Die Corona-Beschlüsse von Bund und Ländern stoßen auf breite Kritik – wenn auch aus unterschiedlichen Gründen. Der Verband der Intensivmediziner bezeichnete die geplanten Lockerungen am Donnerstag als verfrüht und warnte vor einem neuen, exponentiellen Anstieg der Infektionszahlen. Für Irritationen sorgte auch der komplizierte Stufenplan für angestrebte Öffnungen, von einem „Corona-Irrgarten“ war die Rede.
Bundeskanzlerin Angela Merkel (CDU) hatte sich mit den Ministerpräsidentinnen und Ministerpräsidenten der Länder in der Nacht nach mehr als neunstündigem Ringen auf einen Öffnungsplan mit fünf Stufen verständigt. Bereits ab Montag soll demnach mit der Wiederöffnung des Einzelhandels begonnen werden. Das konkrete Ausmaß hängt davon ab, ob der Inzidenzwert regional über oder unter 50 liegt. Auch die Kontaktbeschränkungen werden etwas gelockert. Die Öffnungen sollen mit einem verstärkten Einsatz von Schnelltests flankiert werden.

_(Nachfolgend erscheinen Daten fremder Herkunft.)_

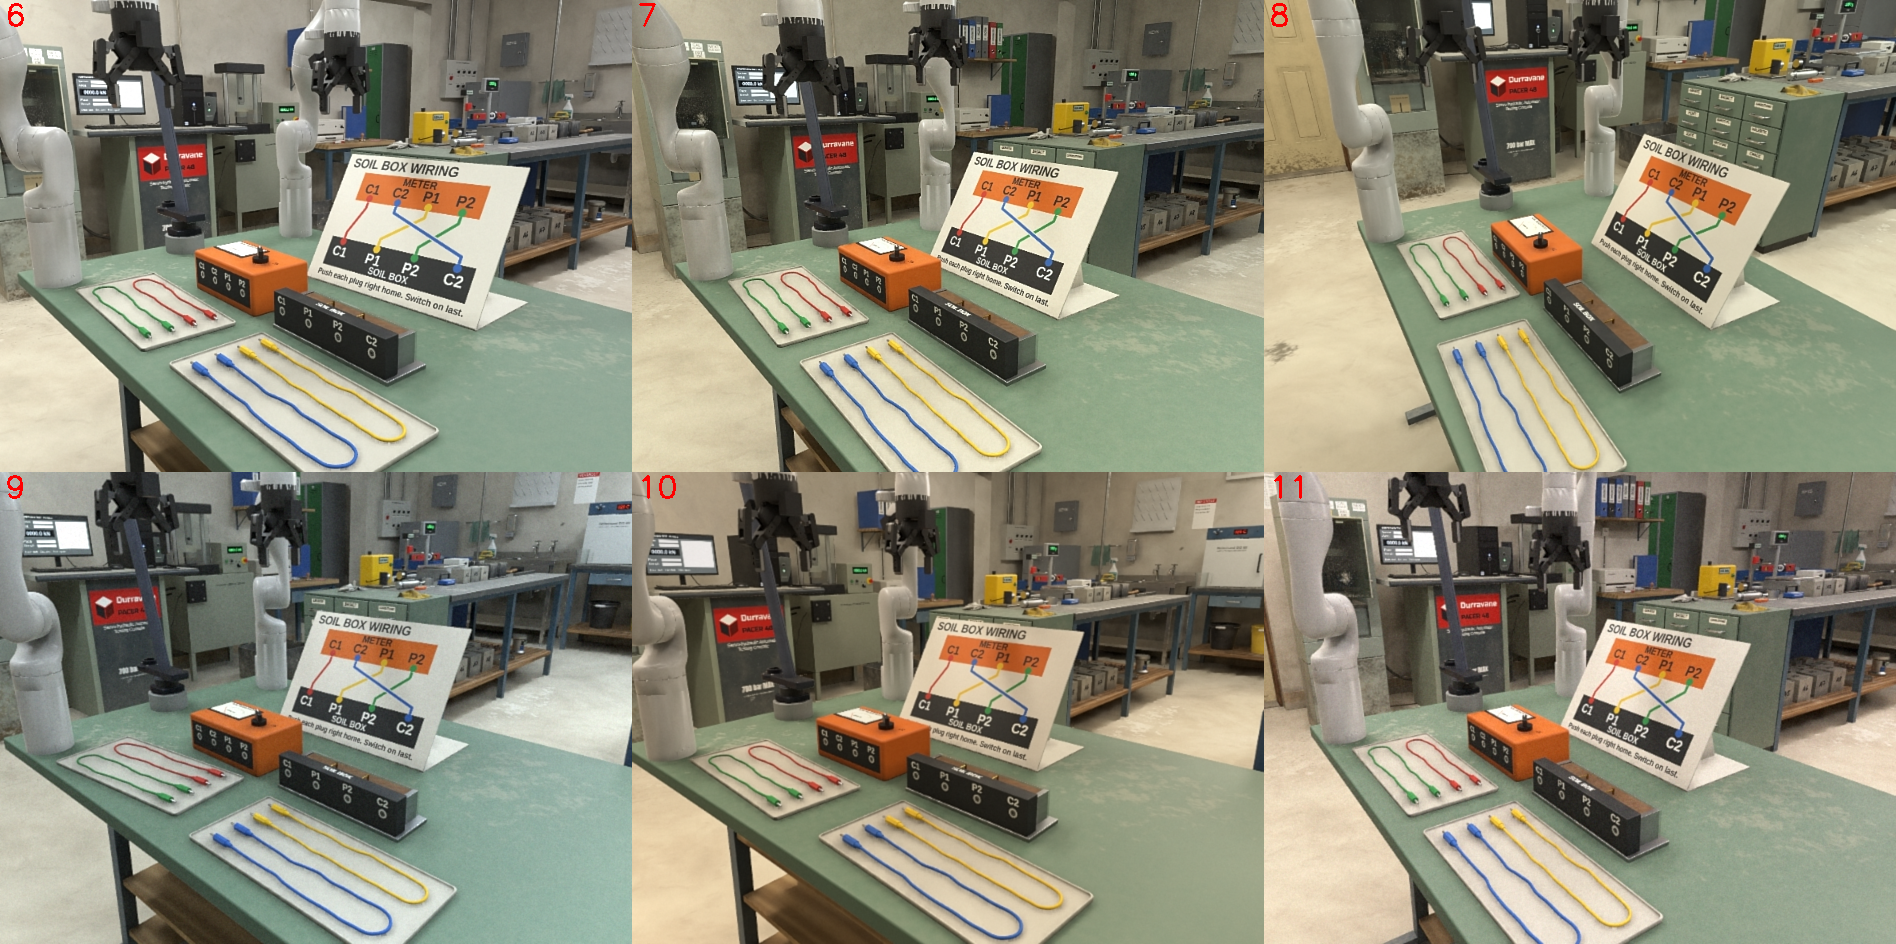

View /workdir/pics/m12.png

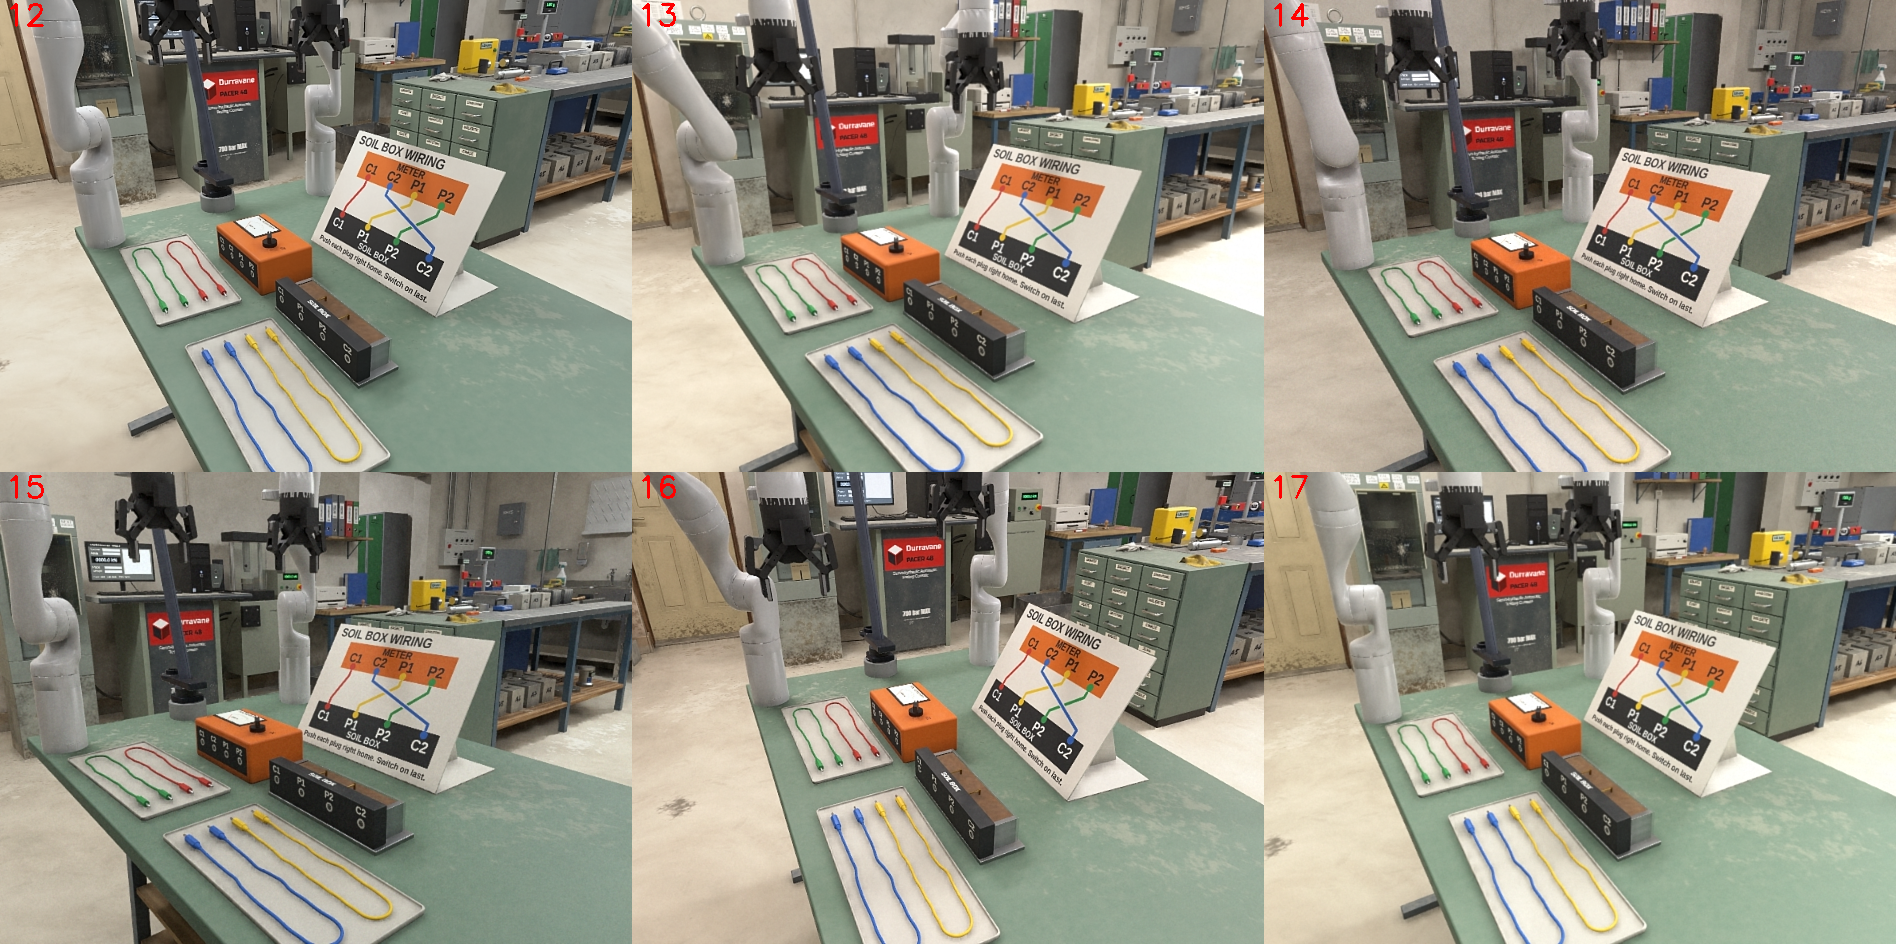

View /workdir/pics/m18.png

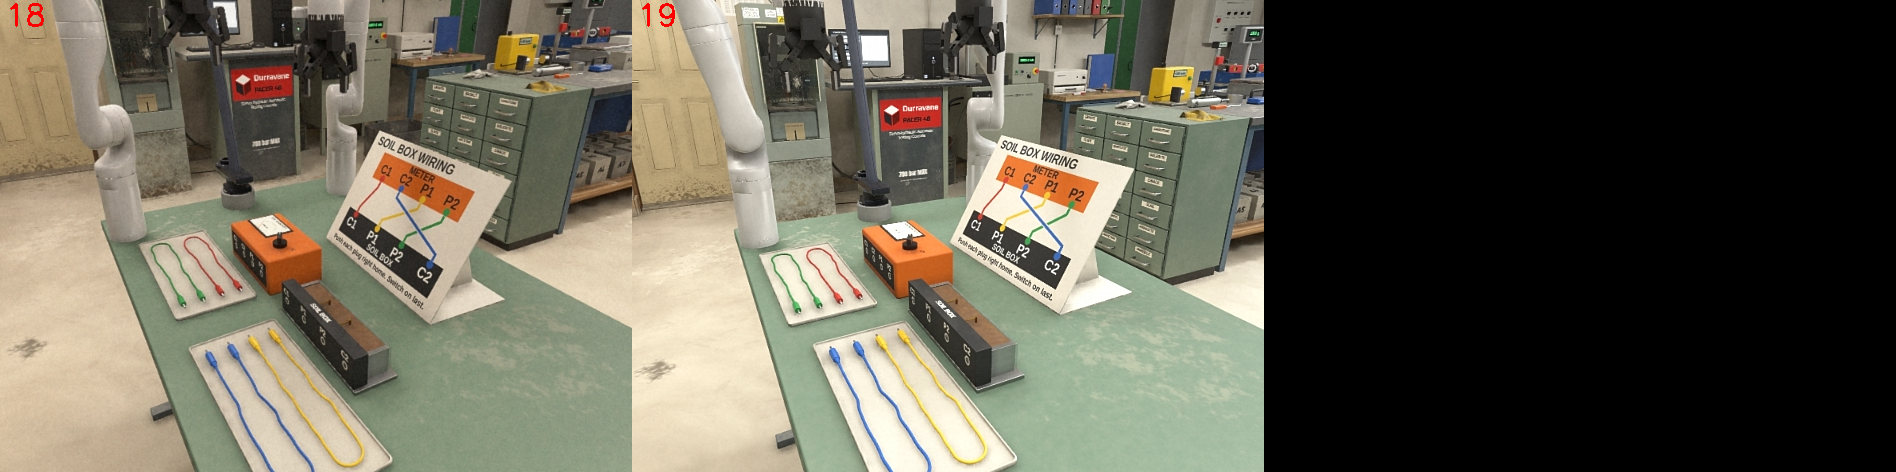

Eine „Notbremse“ sieht allerdings vor, dass Öffnungsschritte wieder zurückgenommen werden, wenn der Inzidenzwert von 100 überschritten wird. Von dem erst bei der letzten Bund-Länder-Runde in den Mittelpunkt gestellten Schwellenwert von 35 Neuinfektionen pro 100.000 Einwohner in sieben Tagen ist nun nicht mehr die Rede – offensichtlich weil es kaum Landkreise gibt, die diesen Wert erreichen.
Das Risiko sei nun hoch, dass durch die Verbreitung von Virusmutanten der R-Wert über 1,2 steigt „und wir wieder in ein exponentielles Wachstum geraten“, warnte der Präsident der Deutschen Interdisziplinären Vereinigung für Intensiv- und Notfallmedizin (Divi), Gernot Marx, im Redaktionsnetzwerk Deutschland (RND). Die Sorge sei, „dass wir in eine dritte Welle rutschen“, was dann auch wieder mehr Covid-Intensivpatienten bedeuten würde. Es müsse verhindert werden, dass viele Menschen jetzt noch kurz vor der Impfung an Covid-19 erkranken.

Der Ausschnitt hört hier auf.